Carmack Act Apportionment Provision Was At Issue.
Here is one that involves two carriers being sued and then battling it out for apportionment of responsibility and costs. The Carmack Act, 49 U.S.C. § 14706(b), has a specific provision allowing for apportionment of costs between carriers, including reasonable expenses incurred in defending an action against the property owner (or insurer of property owner), with a carrier held initially liable being able to recover from the carrier in control of the damaged/lost shipment. Section 14706(b) was squarely at issue in the next case we look at, Pacific Indemnity Co. v. Atlas Van Lines, Inc., et al., Case Nos. 09-17824/10-16260 (9th Cir. Apr. 20, 2011) (for publication).
There, in a subrogation action, an insurer for a property owner having household goods destroyed by a fire during transit recovered over $1 million in damages from two common carriers.

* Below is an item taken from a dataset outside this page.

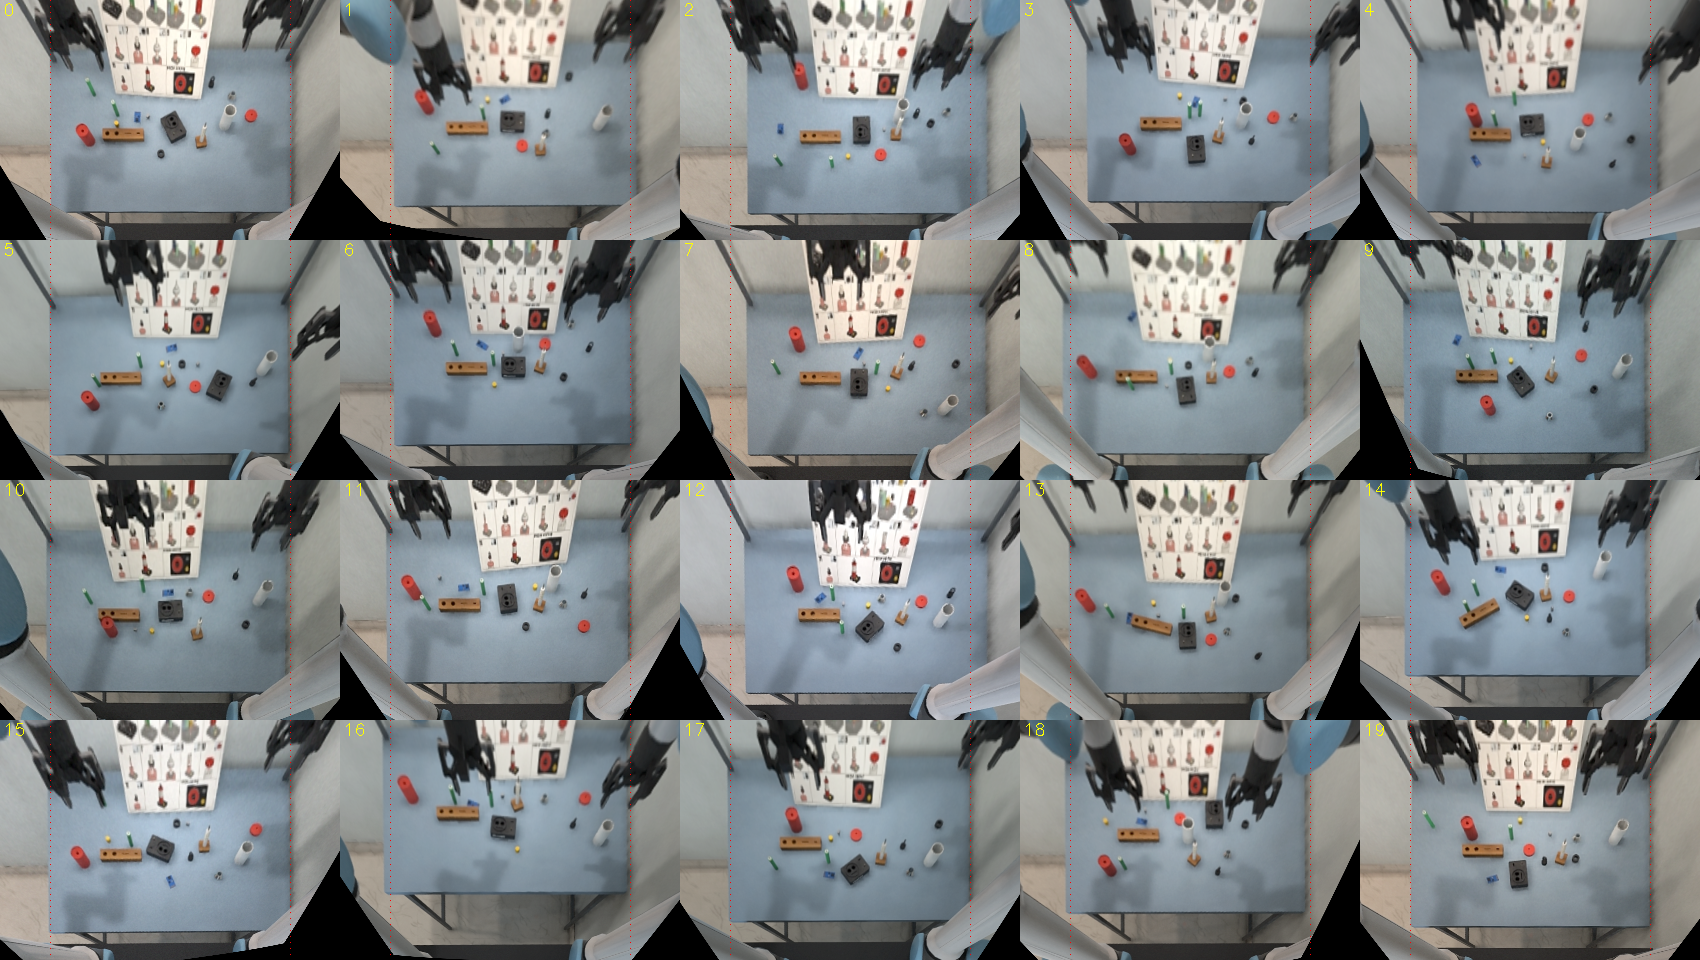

One of the carriers not in control of shipment cross-complained against the other carrier, winning and recovering costs of $74,402.35 under section 14706(b).

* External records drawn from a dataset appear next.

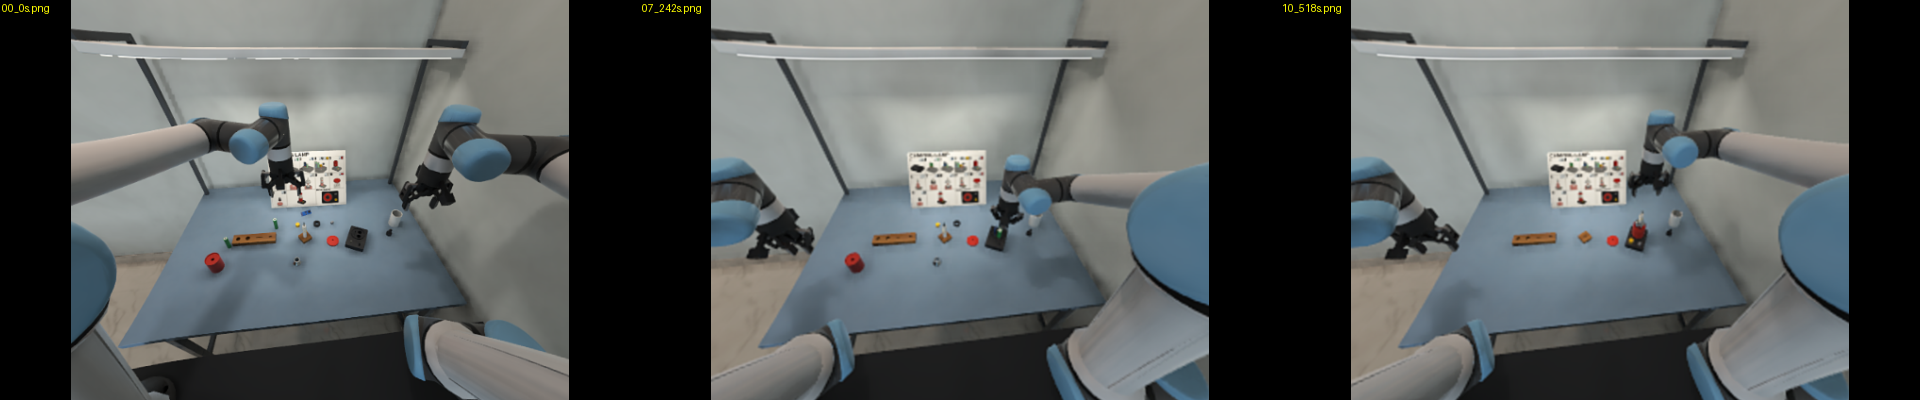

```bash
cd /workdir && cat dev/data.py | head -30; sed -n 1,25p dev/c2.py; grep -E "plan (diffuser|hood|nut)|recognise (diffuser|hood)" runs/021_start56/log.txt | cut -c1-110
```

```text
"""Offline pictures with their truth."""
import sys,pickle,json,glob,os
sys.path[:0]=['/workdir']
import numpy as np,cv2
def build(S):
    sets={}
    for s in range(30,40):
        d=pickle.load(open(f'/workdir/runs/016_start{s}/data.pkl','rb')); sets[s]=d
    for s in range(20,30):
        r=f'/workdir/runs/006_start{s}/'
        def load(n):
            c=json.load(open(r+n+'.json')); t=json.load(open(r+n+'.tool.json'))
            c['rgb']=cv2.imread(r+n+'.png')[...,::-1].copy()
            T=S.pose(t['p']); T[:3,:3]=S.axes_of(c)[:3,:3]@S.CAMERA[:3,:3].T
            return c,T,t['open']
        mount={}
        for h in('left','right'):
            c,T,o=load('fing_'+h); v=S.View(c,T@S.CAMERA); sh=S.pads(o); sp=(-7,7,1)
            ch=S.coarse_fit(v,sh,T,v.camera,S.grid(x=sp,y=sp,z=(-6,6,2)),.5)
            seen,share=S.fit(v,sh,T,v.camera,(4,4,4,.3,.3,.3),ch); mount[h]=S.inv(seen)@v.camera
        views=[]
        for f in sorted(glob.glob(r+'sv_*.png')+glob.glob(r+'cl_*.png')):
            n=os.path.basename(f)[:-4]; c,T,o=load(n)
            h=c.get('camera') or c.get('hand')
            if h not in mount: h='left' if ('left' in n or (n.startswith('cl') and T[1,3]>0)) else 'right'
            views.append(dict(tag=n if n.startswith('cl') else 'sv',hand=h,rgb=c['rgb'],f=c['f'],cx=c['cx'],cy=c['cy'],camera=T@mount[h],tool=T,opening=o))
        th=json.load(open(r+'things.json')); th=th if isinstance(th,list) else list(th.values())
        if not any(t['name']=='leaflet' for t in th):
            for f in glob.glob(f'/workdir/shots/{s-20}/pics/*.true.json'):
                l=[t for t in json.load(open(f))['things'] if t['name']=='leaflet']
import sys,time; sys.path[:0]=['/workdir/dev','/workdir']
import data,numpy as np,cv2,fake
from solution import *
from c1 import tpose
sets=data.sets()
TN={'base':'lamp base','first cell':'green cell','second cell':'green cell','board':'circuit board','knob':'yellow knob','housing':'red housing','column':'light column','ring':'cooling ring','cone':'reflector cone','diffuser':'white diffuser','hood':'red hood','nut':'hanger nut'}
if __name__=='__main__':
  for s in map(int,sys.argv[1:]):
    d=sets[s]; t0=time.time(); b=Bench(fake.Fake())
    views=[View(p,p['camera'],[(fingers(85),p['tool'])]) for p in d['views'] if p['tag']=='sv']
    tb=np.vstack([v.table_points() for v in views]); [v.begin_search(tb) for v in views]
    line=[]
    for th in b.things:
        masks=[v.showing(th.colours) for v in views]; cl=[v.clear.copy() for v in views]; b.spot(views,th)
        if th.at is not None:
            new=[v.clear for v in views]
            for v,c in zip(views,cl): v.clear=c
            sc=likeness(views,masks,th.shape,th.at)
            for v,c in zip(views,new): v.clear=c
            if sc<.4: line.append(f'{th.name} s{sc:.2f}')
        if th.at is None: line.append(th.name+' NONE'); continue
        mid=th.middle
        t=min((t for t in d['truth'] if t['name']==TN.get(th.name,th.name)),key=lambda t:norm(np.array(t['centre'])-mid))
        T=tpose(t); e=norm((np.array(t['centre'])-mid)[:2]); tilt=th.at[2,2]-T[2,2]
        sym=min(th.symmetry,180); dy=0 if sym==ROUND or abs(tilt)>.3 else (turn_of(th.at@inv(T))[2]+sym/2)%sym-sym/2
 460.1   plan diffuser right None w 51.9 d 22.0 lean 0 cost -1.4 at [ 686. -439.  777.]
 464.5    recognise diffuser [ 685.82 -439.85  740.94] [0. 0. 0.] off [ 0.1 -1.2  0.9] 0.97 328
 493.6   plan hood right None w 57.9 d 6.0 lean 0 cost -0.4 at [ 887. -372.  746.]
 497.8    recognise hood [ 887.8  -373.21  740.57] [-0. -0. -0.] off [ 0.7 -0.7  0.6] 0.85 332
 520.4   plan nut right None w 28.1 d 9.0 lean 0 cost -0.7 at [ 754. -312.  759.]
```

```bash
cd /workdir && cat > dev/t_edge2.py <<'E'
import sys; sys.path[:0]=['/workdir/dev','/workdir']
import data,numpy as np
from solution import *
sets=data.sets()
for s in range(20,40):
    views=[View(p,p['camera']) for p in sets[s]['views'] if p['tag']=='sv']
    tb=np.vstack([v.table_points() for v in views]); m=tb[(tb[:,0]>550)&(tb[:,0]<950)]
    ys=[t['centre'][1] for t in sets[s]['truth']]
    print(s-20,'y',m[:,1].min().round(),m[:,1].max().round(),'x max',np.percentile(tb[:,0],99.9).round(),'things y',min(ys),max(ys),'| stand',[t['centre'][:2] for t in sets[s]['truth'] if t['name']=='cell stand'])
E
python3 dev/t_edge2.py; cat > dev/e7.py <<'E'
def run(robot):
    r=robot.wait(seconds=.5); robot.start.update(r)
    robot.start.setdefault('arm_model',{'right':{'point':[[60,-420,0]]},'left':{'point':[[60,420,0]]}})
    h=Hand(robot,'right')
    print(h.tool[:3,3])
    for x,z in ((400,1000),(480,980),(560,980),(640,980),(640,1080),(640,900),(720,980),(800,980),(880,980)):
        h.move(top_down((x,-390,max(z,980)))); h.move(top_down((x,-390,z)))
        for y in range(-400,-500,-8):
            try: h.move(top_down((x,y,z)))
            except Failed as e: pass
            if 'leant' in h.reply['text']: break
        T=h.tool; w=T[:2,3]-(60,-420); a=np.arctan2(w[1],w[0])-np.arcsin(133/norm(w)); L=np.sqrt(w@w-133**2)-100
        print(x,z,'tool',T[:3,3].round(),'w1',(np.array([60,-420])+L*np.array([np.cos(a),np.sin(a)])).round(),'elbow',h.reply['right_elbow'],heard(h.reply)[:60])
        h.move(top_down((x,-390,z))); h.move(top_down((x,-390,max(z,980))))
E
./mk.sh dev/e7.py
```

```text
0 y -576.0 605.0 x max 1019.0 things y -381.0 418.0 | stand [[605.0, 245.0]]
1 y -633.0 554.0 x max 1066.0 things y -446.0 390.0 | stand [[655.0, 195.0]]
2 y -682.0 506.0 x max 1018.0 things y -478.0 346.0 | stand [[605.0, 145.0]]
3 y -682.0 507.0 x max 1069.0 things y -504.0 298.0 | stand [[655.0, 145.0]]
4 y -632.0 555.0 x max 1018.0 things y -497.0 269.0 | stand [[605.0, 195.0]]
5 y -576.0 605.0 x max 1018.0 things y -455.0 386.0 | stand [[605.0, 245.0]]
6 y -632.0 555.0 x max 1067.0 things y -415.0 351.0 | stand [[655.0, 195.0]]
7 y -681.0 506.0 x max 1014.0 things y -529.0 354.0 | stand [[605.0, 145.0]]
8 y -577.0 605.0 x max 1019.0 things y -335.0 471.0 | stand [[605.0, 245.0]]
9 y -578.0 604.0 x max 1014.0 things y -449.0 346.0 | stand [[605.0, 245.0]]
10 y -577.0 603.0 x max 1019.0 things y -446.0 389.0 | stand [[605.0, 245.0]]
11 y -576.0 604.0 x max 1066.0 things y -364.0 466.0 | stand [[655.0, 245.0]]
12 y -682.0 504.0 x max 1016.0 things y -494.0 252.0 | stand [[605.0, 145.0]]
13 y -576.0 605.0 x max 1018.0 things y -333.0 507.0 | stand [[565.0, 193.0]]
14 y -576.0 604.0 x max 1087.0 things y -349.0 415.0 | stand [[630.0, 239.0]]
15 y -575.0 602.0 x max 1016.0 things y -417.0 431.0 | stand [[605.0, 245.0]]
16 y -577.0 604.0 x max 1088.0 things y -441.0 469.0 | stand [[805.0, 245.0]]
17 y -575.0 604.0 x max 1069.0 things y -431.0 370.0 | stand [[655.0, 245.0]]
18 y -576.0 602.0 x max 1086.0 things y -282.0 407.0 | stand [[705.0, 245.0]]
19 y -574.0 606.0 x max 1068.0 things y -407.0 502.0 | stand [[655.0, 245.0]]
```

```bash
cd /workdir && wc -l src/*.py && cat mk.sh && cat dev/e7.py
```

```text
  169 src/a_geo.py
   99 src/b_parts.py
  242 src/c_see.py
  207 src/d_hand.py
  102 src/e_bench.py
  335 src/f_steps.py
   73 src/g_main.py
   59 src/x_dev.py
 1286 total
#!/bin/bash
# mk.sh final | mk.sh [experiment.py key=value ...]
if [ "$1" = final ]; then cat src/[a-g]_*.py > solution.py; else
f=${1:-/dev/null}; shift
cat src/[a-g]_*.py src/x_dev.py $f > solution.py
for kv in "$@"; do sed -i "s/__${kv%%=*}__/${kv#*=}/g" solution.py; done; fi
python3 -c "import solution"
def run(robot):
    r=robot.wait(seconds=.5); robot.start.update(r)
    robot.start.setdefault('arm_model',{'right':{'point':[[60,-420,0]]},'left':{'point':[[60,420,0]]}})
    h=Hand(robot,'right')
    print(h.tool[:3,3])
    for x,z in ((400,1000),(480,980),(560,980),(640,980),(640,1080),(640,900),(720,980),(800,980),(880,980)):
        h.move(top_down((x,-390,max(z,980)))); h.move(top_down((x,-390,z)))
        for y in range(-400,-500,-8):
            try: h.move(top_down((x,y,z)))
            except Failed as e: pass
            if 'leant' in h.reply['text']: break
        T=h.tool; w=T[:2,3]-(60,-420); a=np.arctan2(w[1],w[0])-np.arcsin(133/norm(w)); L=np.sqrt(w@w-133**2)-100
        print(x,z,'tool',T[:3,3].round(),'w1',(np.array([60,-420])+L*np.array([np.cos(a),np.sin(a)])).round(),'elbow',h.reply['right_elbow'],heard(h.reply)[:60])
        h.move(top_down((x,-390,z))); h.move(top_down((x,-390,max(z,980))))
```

Losing carrier appealed the costs award, but was unsuccessful.
Section 14706(b) allowed winning carrier to recover costs against losing carrier, especially since that carrier was the one in control of the shipment leading to the recoverable loss. The Ninth Circuit rejected the argument that a “prevailing party” analysis applied, because the statute did not contain this language--bolstered by the fact that Congress knew when to engraft a “prevailing party” analysis by using those words in a nearby Carmack Act fee-shifting provision (49 U.S.C. § 14708(d)). Simply put, winning carrier was entitled to its costs under the specific apportionment statute.